Di luar, pejuang-pejuang mengobrol wara-wiri. Kadang berkeluh kesah, berbagi gelisah, atau menyematkan doa demi kesuksesan bersama. Bercerita berita beruntung si ini si itu, lalu menepuk bahu teman seperjuangan “Kita harus sabar, karena waktu itu pasti akan datang”. Ya, kami memang selalu berusaha menanami hati kami dengan bunga-bunga, segersang apapun di dalamnya. Lorong itu berubah menjadi lorong yang khidmat, karena masing-masing kami diam merenungi dan bertanya pada sendiri kapan waktu itu akan datang.

Belakangan, semilir kabar menceritakan “penuntun sarjana” kami juga sepat mata melihat kami yang kian hari kian panjang antreannya. Tapi tak pernah ada jembatan bagi kami untuk bercerita. Takut, perasaan itu membuat kami seringkali surut. Belum ada penyelesaian bagaimana cara “menyembunyikan” antrean.

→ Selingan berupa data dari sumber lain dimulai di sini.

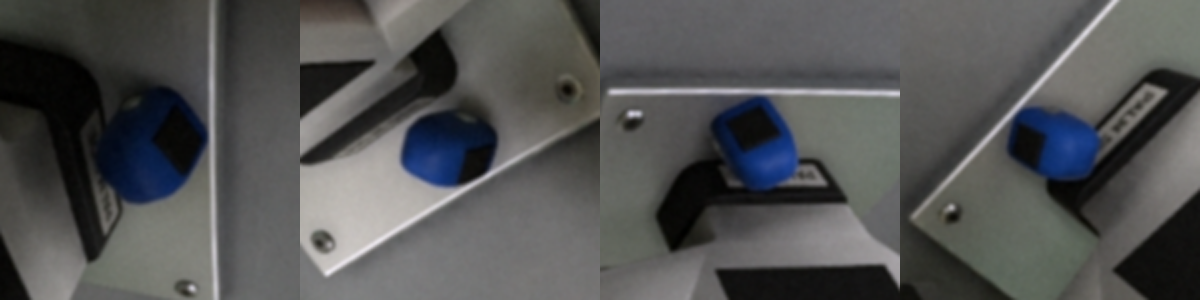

Ya, begitulah kami. Pejuang yang menghitung waktu wisuda demi wisuda. Menunggu di lorong penantian. Mencecap dinginnya lantai dan dinding yang menyisakan angin bergerumul di perut. Doa kami tak banyak, kami meminta agar kami dan “penuntun sarjana” bisa selaras. Karena keselarasan itu menimbulkan keindahan bukan? Ya keindahan yang kami dan tentunya beliau idam-damkan. Terakhir terlamat permintaan : kawan, semangati kami untuk selalu berjuang, para pencari satu kata yang menurut orang penting:sarjana.

*didedikasikan untuk para pejuang yang selama ini duduk bersama di lorong penantian.